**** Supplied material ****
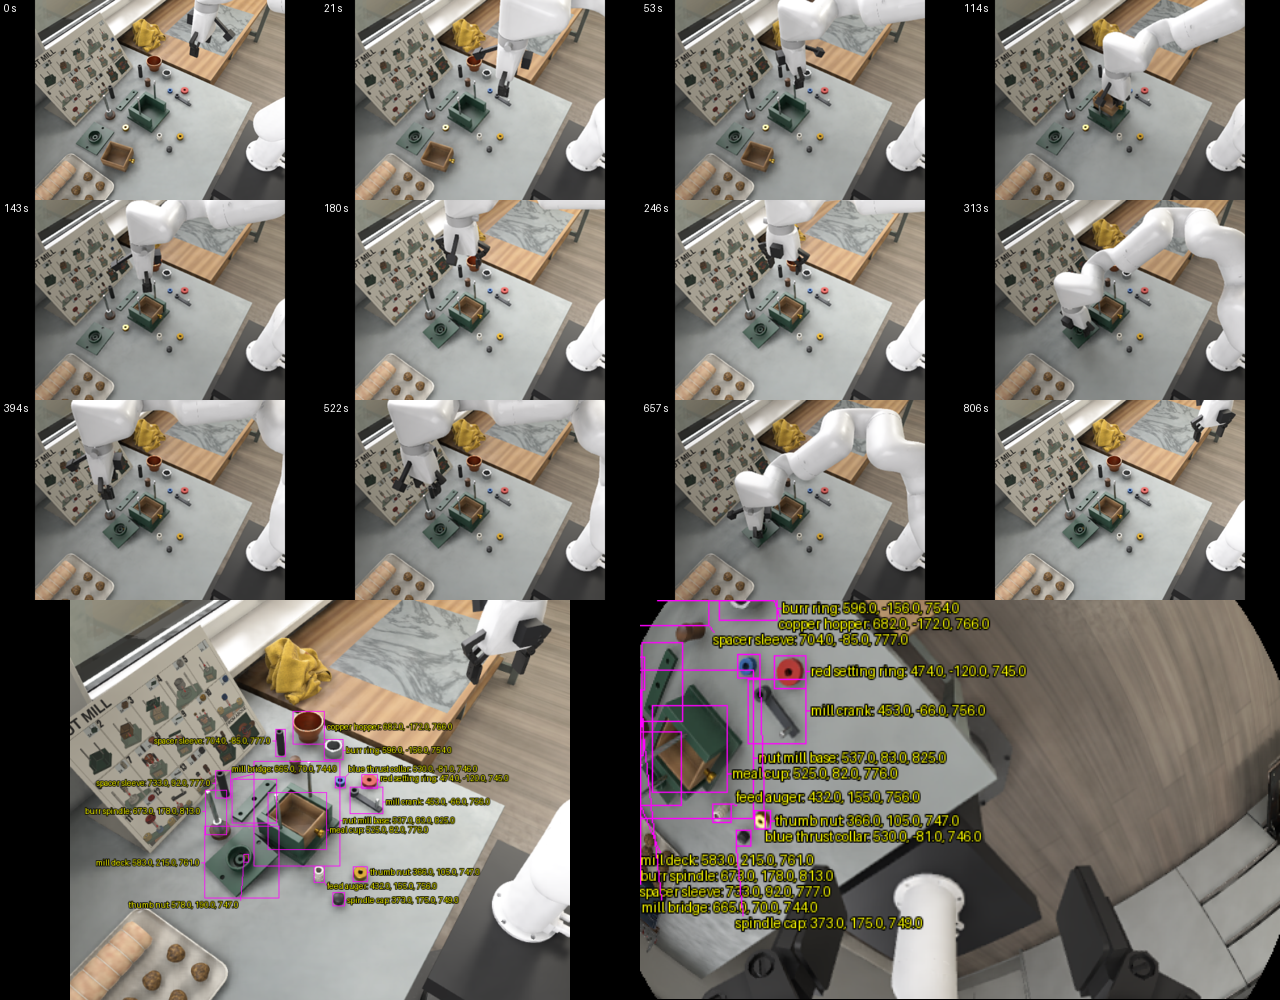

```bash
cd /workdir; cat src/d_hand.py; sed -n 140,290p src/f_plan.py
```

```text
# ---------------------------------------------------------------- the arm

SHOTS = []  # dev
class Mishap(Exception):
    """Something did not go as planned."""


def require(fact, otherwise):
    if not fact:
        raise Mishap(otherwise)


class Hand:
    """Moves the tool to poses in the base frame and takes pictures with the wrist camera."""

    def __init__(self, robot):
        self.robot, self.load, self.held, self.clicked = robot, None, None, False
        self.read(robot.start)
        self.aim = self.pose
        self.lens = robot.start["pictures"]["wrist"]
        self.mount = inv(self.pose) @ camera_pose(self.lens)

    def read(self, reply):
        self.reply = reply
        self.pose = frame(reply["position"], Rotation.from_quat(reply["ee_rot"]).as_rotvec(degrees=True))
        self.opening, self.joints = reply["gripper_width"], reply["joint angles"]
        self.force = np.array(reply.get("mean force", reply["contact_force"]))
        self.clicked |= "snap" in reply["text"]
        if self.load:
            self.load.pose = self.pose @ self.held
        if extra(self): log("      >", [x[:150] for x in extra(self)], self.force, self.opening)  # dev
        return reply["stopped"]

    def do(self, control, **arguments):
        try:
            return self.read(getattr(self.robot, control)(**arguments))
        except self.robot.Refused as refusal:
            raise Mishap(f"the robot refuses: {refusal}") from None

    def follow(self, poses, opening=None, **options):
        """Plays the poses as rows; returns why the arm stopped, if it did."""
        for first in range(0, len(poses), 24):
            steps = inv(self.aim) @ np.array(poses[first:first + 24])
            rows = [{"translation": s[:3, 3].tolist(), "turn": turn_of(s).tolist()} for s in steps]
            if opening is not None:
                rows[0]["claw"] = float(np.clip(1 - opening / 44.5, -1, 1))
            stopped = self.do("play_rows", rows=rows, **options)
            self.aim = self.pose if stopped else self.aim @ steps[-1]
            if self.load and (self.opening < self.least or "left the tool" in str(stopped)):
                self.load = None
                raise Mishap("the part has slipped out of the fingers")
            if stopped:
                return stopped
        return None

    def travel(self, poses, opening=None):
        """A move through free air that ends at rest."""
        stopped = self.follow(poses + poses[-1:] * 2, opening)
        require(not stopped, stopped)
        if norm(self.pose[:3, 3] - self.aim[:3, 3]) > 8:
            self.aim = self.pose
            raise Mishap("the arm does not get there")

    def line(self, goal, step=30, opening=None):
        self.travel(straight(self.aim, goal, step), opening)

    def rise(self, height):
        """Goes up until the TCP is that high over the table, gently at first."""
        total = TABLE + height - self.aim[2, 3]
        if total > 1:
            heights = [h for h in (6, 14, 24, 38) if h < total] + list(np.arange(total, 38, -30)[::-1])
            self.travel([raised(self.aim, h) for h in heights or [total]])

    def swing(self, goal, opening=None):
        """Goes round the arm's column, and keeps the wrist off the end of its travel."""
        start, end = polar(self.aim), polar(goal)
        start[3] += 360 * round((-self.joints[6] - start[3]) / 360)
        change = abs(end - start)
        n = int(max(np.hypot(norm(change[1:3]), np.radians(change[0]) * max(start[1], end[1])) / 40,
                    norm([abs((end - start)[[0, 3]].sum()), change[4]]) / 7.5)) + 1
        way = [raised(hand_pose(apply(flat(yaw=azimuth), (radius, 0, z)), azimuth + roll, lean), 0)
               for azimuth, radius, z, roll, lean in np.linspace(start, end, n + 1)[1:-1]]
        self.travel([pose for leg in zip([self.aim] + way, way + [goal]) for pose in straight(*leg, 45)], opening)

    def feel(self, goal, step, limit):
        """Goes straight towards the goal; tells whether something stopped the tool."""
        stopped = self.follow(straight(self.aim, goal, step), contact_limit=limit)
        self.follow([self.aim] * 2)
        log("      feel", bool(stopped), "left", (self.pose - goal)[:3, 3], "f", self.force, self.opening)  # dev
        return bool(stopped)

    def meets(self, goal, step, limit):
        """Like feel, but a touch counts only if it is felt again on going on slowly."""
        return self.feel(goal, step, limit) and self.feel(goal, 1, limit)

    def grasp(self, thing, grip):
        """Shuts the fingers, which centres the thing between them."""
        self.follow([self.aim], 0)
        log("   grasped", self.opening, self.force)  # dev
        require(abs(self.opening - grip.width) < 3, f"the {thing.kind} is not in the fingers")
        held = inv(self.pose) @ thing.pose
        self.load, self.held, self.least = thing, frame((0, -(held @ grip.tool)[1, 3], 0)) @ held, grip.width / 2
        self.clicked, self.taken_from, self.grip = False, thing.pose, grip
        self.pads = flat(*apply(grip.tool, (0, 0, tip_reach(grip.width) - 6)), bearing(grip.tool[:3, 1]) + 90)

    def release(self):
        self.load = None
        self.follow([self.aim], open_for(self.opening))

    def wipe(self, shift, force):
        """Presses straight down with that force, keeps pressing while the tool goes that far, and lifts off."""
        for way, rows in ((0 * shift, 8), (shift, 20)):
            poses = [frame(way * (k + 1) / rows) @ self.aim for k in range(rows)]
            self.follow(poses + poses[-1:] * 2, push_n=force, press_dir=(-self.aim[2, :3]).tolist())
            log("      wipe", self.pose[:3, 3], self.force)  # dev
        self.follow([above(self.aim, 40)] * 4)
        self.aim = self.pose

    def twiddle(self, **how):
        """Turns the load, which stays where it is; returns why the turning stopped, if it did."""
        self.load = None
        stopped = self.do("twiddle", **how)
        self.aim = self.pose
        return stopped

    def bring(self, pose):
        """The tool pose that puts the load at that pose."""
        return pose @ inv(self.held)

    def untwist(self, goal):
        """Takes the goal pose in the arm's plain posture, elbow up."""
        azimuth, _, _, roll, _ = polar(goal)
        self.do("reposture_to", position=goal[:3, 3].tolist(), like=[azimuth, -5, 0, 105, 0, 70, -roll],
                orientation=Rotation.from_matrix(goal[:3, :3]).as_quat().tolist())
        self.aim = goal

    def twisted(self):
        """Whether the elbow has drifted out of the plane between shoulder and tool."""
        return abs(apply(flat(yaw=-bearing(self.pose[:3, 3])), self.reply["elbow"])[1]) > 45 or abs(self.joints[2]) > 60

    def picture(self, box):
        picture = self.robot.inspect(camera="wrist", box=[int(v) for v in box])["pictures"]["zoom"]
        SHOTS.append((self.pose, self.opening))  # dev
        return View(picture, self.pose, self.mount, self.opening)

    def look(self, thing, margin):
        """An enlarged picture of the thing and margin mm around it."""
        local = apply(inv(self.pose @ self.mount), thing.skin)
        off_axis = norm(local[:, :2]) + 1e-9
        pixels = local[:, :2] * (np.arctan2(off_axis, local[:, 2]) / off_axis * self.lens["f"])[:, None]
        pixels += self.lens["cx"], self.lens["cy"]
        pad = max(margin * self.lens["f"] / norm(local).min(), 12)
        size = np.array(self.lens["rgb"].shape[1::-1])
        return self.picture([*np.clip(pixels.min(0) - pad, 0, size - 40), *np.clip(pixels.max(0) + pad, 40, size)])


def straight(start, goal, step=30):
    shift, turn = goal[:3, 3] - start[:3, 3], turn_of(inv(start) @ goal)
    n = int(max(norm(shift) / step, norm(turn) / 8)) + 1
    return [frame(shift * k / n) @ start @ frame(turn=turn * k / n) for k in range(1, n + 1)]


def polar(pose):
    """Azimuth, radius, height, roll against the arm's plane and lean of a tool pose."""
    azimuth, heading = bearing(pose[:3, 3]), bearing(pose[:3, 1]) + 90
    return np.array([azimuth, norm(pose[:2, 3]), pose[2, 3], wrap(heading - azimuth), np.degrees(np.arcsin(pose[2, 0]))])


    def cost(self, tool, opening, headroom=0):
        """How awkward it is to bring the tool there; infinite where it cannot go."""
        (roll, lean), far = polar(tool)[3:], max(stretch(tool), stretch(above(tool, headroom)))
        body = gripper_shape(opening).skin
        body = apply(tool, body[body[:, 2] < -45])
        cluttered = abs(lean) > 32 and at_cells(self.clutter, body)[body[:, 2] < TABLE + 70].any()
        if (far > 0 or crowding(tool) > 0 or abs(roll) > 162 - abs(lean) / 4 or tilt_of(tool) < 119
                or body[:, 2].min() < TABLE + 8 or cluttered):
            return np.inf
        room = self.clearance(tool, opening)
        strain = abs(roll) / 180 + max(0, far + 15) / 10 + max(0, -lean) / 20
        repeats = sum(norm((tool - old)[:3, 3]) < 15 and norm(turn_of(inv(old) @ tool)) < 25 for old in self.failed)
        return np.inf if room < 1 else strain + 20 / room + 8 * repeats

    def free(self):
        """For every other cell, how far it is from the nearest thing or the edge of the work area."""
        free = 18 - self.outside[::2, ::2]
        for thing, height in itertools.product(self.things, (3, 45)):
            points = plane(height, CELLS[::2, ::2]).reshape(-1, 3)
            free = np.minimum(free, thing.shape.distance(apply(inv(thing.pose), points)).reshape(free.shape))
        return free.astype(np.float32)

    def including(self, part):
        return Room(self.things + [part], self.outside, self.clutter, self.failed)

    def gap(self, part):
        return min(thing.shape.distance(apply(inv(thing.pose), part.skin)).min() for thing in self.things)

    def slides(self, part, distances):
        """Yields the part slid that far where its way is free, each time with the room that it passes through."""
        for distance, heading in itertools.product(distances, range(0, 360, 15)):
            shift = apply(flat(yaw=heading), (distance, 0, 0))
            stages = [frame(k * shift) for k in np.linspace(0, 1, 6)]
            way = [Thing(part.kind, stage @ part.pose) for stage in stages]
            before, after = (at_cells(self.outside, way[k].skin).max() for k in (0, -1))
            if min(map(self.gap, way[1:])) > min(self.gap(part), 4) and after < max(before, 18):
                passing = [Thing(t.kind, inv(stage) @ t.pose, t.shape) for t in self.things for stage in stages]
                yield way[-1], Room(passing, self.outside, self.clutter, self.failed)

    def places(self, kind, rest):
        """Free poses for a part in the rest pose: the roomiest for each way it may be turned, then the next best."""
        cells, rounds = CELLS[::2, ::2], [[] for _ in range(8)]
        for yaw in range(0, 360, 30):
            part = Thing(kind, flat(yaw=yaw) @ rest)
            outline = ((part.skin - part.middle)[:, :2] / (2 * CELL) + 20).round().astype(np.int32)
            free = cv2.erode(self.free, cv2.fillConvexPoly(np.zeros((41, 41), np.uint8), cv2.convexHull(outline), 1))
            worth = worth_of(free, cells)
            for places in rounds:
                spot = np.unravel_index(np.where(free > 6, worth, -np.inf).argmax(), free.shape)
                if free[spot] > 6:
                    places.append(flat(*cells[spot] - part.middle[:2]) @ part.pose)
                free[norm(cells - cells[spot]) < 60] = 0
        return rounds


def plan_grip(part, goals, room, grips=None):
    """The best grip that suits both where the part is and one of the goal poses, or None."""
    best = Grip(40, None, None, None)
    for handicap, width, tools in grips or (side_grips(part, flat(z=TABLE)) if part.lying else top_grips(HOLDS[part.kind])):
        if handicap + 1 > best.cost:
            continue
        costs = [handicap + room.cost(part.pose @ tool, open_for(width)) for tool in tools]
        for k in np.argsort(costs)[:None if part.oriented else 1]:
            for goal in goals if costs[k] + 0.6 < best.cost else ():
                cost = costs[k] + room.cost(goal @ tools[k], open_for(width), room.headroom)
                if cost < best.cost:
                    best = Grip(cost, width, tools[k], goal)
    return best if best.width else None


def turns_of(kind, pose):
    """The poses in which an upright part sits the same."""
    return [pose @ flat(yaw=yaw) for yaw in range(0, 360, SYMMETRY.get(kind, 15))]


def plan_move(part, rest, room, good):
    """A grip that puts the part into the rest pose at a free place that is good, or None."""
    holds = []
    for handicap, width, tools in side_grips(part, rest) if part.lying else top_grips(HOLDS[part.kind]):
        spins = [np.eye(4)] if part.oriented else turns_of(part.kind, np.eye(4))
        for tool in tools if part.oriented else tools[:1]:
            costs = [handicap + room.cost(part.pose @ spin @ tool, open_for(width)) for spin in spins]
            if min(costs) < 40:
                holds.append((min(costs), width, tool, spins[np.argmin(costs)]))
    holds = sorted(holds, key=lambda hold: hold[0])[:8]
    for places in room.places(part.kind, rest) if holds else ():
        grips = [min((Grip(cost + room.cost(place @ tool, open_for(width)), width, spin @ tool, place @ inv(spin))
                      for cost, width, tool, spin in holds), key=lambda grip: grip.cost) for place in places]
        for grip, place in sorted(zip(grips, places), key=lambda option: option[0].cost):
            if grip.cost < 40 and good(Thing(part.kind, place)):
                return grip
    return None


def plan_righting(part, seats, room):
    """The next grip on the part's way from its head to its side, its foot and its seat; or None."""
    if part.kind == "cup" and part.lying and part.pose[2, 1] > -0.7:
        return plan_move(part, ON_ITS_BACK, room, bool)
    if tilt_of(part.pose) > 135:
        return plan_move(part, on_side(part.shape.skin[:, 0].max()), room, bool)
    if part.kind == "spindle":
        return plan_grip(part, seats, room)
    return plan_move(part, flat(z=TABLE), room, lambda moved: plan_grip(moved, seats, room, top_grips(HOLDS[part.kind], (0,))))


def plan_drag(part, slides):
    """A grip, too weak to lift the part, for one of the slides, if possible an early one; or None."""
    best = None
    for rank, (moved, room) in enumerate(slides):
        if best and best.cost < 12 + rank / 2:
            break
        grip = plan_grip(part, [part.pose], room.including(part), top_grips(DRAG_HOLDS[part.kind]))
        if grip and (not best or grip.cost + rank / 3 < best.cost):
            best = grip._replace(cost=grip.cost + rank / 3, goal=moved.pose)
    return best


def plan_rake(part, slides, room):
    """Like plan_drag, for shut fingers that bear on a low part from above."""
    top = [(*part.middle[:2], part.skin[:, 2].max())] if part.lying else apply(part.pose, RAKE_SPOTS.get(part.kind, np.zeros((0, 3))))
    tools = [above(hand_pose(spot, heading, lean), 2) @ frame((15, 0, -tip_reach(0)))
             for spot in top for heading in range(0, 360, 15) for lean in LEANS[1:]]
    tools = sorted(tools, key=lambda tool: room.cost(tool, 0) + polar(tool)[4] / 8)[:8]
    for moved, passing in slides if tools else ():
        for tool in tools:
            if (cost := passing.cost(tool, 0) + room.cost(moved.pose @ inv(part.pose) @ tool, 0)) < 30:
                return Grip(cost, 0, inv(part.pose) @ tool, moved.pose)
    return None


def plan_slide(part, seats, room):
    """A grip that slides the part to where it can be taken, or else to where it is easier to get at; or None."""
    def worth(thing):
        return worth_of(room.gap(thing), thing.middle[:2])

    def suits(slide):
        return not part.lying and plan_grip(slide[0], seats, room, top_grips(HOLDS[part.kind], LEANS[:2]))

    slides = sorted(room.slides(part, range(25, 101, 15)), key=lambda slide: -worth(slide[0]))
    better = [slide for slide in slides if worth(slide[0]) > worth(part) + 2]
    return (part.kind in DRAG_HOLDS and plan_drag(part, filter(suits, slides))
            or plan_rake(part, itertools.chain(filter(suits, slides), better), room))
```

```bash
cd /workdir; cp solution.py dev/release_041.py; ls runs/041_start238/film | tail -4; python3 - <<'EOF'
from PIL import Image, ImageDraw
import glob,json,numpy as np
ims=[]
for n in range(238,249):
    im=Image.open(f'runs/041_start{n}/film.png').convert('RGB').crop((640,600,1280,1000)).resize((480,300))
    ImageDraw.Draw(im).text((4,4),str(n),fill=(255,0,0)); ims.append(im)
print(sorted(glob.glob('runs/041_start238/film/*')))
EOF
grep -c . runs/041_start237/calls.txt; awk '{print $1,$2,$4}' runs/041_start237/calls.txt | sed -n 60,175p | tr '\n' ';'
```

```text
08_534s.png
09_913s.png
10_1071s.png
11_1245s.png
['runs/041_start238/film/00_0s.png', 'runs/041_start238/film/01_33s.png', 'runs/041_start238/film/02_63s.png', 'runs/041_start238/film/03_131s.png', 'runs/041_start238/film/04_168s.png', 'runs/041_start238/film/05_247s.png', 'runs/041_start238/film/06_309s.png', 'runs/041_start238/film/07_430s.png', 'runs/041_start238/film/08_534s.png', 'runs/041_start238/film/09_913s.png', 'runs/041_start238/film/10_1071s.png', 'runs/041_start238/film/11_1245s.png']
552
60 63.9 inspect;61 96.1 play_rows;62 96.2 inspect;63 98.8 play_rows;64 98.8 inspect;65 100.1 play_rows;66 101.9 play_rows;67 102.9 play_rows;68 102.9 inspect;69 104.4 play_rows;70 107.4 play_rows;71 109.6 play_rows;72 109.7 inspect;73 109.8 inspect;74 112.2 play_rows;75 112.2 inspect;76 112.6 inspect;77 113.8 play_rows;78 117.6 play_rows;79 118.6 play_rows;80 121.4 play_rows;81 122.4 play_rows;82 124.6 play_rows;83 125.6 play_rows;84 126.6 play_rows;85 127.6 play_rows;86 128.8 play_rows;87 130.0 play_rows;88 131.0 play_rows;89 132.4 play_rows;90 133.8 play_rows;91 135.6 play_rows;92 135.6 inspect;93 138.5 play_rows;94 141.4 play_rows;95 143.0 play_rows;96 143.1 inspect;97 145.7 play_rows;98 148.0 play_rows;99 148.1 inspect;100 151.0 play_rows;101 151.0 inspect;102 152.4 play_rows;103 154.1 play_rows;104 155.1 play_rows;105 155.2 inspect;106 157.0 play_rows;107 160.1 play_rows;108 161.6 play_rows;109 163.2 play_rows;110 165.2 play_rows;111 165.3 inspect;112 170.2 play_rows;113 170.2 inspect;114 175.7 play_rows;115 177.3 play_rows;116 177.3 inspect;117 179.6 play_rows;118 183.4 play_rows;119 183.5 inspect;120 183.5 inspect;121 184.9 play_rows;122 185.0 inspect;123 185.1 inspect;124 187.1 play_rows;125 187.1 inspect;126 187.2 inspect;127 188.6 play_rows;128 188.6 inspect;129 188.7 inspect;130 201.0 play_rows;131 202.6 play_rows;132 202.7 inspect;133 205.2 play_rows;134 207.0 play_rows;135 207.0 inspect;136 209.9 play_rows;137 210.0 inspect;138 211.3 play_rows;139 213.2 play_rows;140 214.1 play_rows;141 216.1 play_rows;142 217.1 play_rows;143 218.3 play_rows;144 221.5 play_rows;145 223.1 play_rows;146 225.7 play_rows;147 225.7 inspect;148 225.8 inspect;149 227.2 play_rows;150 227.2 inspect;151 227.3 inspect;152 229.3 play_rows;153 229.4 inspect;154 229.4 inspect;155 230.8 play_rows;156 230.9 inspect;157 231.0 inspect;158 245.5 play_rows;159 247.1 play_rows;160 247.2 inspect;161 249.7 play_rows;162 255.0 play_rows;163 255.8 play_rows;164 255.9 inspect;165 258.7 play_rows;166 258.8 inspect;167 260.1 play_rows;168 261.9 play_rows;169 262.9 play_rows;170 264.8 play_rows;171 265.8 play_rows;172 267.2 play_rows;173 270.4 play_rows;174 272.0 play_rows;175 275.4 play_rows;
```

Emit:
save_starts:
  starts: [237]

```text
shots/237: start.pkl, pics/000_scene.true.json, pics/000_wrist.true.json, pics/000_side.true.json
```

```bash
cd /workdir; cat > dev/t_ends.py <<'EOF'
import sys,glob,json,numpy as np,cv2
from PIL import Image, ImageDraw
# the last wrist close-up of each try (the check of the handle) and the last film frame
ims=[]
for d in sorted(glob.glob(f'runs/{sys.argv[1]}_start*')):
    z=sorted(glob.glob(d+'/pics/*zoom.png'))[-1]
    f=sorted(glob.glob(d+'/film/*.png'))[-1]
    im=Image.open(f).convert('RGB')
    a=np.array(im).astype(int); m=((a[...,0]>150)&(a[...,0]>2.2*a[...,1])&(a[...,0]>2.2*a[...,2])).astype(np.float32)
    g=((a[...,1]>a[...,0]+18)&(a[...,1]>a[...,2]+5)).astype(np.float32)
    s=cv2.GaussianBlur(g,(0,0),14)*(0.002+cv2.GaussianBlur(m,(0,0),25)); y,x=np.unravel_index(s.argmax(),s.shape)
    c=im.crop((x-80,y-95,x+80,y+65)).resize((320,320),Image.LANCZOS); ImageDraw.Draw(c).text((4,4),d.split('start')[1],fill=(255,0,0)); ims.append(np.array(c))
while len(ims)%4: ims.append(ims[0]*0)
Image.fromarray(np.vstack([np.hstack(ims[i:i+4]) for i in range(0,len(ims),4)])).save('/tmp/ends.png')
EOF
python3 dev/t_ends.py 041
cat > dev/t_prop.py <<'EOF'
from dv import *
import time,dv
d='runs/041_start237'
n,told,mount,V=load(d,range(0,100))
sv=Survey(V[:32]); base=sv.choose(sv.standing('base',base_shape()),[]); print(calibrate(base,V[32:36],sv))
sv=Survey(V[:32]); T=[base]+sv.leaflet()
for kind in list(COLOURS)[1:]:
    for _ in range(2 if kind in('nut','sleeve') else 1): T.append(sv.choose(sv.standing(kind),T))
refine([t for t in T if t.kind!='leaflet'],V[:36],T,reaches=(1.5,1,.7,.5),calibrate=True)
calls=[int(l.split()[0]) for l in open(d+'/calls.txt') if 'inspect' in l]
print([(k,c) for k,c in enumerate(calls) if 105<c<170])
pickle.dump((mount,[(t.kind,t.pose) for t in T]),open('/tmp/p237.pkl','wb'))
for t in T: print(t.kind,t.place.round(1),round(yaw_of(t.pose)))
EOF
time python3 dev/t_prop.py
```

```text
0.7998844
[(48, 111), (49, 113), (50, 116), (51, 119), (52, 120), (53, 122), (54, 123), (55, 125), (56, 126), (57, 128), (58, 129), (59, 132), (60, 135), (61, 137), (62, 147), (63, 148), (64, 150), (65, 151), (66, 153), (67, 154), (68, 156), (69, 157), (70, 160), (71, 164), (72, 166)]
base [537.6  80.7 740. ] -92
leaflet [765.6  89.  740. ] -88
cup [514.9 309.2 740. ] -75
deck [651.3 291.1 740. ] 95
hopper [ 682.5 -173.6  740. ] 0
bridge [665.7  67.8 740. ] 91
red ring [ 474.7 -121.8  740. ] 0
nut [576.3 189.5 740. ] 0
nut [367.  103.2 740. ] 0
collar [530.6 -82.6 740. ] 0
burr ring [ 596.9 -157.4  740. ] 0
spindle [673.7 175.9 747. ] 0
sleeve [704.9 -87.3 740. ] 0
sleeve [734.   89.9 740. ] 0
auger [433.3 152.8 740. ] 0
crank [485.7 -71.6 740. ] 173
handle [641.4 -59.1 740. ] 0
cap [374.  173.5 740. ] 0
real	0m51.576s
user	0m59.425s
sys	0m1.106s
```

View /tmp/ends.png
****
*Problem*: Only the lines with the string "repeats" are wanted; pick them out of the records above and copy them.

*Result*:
        repeats = sum(norm((tool - old)[:3, 3]) < 15 and norm(turn_of(inv(old) @ tool)) < 25 for old in self.failed)
        return np.inf if room < 1 else strain + 20 / room + 8 * repeats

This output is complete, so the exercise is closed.